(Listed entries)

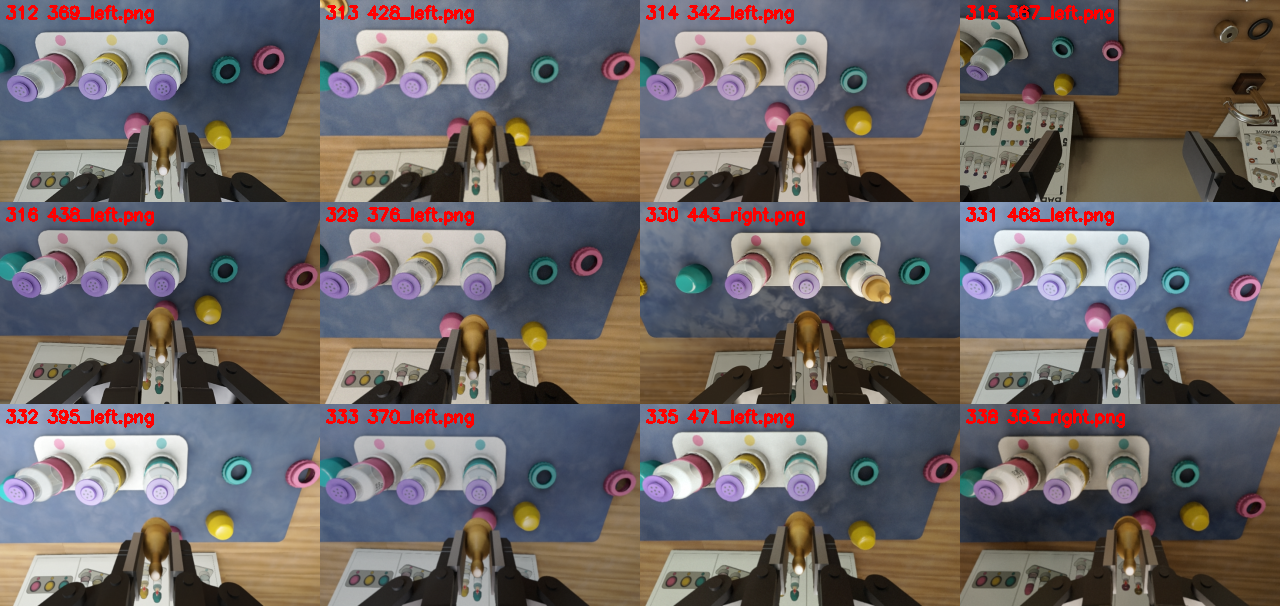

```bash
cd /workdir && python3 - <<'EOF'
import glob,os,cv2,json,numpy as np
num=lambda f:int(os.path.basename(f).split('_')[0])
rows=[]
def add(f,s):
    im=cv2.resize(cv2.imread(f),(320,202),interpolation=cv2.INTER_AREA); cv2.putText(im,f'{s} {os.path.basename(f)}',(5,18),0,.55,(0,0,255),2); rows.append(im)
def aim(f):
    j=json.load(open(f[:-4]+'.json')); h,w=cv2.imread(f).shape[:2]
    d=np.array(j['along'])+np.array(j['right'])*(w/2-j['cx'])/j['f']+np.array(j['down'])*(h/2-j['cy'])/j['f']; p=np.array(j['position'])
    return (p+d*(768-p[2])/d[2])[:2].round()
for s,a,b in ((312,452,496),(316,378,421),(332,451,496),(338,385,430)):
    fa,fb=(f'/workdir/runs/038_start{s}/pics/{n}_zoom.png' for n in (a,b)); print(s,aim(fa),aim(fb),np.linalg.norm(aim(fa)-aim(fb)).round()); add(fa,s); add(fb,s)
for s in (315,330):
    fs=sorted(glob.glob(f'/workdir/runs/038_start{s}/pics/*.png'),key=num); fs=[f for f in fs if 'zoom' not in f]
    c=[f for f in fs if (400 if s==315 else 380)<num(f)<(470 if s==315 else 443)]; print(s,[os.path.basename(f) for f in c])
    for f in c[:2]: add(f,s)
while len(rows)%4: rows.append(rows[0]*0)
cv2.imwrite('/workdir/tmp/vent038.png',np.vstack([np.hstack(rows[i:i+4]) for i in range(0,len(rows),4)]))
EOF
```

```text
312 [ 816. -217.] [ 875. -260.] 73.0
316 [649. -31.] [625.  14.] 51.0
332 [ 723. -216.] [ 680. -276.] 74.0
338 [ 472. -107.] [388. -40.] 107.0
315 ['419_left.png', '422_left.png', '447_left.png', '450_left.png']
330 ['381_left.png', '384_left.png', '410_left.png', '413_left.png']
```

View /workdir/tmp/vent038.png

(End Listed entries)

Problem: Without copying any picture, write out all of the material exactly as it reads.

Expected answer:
```bash
cd /workdir && python3 - <<'EOF'
import glob,os,cv2,json,numpy as np
num=lambda f:int(os.path.basename(f).split('_')[0])
rows=[]
def add(f,s):
    im=cv2.resize(cv2.imread(f),(320,202),interpolation=cv2.INTER_AREA); cv2.putText(im,f'{s} {os.path.basename(f)}',(5,18),0,.55,(0,0,255),2); rows.append(im)
def aim(f):
    j=json.load(open(f[:-4]+'.json')); h,w=cv2.imread(f).shape[:2]
    d=np.array(j['along'])+np.array(j['right'])*(w/2-j['cx'])/j['f']+np.array(j['down'])*(h/2-j['cy'])/j['f']; p=np.array(j['position'])
    return (p+d*(768-p[2])/d[2])[:2].round()
for s,a,b in ((312,452,496),(316,378,421),(332,451,496),(338,385,430)):
    fa,fb=(f'/workdir/runs/038_start{s}/pics/{n}_zoom.png' for n in (a,b)); print(s,aim(fa),aim(fb),np.linalg.norm(aim(fa)-aim(fb)).round()); add(fa,s); add(fb,s)
for s in (315,330):
    fs=sorted(glob.glob(f'/workdir/runs/038_start{s}/pics/*.png'),key=num); fs=[f for f in fs if 'zoom' not in f]
    c=[f for f in fs if (400 if s==315 else 380)<num(f)<(470 if s==315 else 443)]; print(s,[os.path.basename(f) for f in c])
    for f in c[:2]: add(f,s)
while len(rows)%4: rows.append(rows[0]*0)
cv2.imwrite('/workdir/tmp/vent038.png',np.vstack([np.hstack(rows[i:i+4]) for i in range(0,len(rows),4)]))
EOF
```

```text
312 [ 816. -217.] [ 875. -260.] 73.0
316 [649. -31.] [625.  14.] 51.0
332 [ 723. -216.] [ 680. -276.] 74.0
338 [ 472. -107.] [388. -40.] 107.0
315 ['419_left.png', '422_left.png', '447_left.png', '450_left.png']
330 ['381_left.png', '384_left.png', '410_left.png', '413_left.png']
```

View /workdir/tmp/vent038.png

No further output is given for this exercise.